Relearning the Declaration
by Tom Sullivan
The humanitarian crisis the Department of Justice created on the southern border demonstrates with immediacy and urgency just how much America has lost its way. While Democrats and Republicans and progressive and conservative activists point fingers and argue over which faction of political actors have more deeply betrayed America, however defined, it is a mud fight which leaves all of them caked and bloodied.
Conor Friedersdorf's July 4th appreciation in The Atlantic of Abraham Lincoln's thoughts on the essential principles expressed in the Declaration of Independence is not only clarifying, but invigorating. We think of Lincoln as America's greatest president for preserving the union and abolishing slavery. Amidst another period of national peril, the words of the man who guided us through our worst one provide a guidestar.
Ahead of joining the U.S. Senate, Lincoln gave a speech in Lewistown, Illinois on August 17, 1858 in which he referenced the Declaration of Independence as the guiding inspiration behind the American experiment. He issued a warning:
Now, my countrymen, if you have been taught doctrines conflicting with the great landmarks of the Declaration of Independence; if you have listened to suggestions which would take away from its grandeur, and mutilate the fair symmetry of its proportions; if you have been inclined to believe that all men are not created equal in those inalienable rights enumerated by our chart of liberty, let me entreat you to come back. Return to the fountain whose waters spring close by the blood of the Revolution. Think nothing of me - take no thought for the political fate of any man whomsoever - but come back to the truths that are in the Declaration of Independence. You may do anything with me you choose, if you will but heed these sacred principles.This, Lincoln told his audience, "was their majestic interpretation of the economy of the Universe. This was their lofty, and wise, and noble understanding of the justice of the Creator to His creatures."
Yes, gentlemen, to all His creatures, to the whole great family of man. In their enlightened belief, nothing stamped with the Divine image and likeness was sent into the world to be trodden on, and degraded, and imbruted by its fellows.Friedersdorf adds his own warning to Lincoln's prescient one:
They grasped not only the whole race of man then living, but they reached forward and seized upon the farthest posterity. The erected a beacon to guide their children and their children's children, and the countless myriads who should inhabit the earth in other ages. Wise statesmen as they were, they knew the tendency of prosperity to breed tyrants, and so they established these great self-evident truths, that when in the distant future some man, some faction, some interest, should set up the doctrine that none but rich men, or none but white men, were entitled to life, liberty and pursuit of happiness, their posterity might look up again to the Declaration of Independence and take courage to renew the battle which their fathers began — so that truth, and justice, and mercy, and all the humane and Christian virtues might not be extinguished from the land; so that no man would hereafter dare to limit and circumscribe the great principles on which the temple of liberty was being built.
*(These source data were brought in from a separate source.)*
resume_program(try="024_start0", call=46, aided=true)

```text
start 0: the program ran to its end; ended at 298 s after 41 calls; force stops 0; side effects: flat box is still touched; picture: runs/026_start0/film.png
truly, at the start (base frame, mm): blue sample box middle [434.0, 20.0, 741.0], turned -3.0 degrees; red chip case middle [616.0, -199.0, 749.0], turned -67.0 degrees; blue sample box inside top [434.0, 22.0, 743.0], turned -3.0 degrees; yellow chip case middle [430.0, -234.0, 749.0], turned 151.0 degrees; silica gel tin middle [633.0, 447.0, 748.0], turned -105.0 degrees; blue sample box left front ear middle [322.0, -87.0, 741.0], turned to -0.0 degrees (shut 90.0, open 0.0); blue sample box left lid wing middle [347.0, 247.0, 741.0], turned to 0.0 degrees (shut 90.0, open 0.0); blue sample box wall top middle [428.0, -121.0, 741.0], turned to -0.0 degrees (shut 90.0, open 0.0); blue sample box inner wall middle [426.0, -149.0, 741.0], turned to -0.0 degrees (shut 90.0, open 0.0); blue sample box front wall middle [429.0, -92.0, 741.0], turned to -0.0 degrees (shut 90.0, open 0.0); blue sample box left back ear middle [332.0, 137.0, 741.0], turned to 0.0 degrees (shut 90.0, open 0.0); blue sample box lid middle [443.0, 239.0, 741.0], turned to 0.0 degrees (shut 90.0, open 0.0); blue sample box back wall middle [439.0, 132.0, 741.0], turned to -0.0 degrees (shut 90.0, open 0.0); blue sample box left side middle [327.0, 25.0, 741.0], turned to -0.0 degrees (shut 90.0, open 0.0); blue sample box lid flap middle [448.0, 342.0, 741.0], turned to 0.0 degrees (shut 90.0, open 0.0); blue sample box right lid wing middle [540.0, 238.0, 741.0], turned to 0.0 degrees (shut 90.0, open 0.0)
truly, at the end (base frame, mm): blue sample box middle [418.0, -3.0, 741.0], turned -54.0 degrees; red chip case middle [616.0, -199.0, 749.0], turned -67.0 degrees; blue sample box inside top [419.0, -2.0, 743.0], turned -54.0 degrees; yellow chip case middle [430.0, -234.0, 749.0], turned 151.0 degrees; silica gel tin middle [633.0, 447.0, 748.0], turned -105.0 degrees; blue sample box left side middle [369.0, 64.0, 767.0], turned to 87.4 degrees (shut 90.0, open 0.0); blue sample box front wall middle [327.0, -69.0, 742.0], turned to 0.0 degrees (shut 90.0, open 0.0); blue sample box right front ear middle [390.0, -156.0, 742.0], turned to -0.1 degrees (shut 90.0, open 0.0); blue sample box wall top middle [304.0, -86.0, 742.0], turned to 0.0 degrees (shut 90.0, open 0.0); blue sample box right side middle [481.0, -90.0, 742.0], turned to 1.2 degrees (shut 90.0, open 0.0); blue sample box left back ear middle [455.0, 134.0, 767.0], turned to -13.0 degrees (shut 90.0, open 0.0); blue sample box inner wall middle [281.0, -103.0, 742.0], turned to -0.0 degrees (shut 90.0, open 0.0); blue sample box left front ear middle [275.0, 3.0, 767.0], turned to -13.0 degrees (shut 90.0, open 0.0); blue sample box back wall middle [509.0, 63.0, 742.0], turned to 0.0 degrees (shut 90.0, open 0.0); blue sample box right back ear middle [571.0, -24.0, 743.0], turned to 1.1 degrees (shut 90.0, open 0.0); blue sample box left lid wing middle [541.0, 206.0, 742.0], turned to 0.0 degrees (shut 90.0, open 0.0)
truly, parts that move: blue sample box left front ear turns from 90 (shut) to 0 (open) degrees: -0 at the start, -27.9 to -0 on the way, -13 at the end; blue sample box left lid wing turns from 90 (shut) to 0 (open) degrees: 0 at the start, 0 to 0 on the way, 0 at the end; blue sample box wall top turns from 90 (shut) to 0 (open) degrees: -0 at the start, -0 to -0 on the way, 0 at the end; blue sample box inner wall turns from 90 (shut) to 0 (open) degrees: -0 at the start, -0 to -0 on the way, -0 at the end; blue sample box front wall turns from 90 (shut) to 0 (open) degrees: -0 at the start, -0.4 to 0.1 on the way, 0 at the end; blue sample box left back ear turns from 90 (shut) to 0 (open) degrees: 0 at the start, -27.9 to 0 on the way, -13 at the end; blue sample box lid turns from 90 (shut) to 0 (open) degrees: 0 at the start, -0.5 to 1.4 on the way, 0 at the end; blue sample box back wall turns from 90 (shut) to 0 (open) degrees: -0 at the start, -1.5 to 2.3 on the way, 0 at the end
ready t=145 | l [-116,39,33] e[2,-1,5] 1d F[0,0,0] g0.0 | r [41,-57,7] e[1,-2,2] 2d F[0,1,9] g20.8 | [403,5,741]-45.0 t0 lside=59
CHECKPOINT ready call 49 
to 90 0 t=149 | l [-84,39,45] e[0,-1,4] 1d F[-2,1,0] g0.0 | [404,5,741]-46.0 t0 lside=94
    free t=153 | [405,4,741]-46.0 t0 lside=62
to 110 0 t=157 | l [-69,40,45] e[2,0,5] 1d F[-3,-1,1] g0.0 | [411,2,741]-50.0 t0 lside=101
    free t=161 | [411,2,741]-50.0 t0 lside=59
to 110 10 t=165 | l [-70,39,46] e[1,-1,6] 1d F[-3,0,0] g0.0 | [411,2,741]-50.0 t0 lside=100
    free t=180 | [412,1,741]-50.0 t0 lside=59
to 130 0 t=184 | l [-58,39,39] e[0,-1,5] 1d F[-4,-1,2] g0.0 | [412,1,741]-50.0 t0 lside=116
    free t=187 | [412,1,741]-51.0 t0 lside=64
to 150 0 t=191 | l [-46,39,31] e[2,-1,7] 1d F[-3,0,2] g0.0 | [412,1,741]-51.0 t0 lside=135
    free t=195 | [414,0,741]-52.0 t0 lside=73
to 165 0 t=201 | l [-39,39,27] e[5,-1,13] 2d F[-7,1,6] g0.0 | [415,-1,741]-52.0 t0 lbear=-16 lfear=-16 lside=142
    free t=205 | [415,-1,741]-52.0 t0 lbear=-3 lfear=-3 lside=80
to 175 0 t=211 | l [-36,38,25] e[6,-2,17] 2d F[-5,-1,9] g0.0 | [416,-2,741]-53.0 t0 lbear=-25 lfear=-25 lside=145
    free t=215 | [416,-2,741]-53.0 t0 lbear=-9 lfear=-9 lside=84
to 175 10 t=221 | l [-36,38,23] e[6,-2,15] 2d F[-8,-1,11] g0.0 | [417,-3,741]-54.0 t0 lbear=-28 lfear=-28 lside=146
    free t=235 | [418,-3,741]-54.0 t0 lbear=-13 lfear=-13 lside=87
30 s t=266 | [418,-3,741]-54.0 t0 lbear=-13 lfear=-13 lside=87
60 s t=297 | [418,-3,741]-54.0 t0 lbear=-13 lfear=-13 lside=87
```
And the United States is now led by a man––bereft of Christian virtues, his own Twitter account a testament to his dearth of self-mastery or prudence––who extols the supposed strength of the Communists who suppressed lovers of liberty at Tiananmen Square, the authoritarian tyrant who leads Russia, and the thug who leads the Philippines. His political ideals would be a cancer to any body politic. It festers within ours and spreads daily.The man who now holds the office Lincoln did once embodies and represents the rich, white men of that farthest posterity. His actions demonstrate daily his disdain for all but the ceremonial trappings of democracy and equality before law. He pursues a perverse, anti-American ordering of humanity. The rich above the rest. Men above women. Caucasians above non-whites. Christians above any other faiths. And power above truth and "all the humane and Christian virtues." Especially mercy.
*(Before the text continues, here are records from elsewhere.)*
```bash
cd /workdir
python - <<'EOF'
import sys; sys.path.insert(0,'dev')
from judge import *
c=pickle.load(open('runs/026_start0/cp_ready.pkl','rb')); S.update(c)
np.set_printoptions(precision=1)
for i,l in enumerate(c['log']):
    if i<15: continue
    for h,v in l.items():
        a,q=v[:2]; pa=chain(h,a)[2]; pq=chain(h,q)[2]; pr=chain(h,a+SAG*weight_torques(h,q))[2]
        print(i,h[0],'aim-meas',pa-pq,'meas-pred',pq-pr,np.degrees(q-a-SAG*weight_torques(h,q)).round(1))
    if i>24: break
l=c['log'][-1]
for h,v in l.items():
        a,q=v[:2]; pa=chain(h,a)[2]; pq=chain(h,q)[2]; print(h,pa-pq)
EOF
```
While debating Senator Stephen Douglas, Lincoln said he hated slavery and the prospect of its spread not only because of its monstrous injustice, but because “it deprives our republican example of its just influence in the world—enables the enemies of free institutions, with plausibility, to taunt us as hypocrites— causes the real friends of freedom to doubt our sincerity, and especially because it forces so many really good men amongst ourselves into an open war with the very fundamental principles of civil liberty—criticizing the Declaration of Independence, and insisting that there is no right principle of action but self-interest.”The flag-hugger residing at 1600 Pennsylvania Avenue is perhaps the greatest patron saint of self-interest since Ayn Rand, but without even her pretension of morality.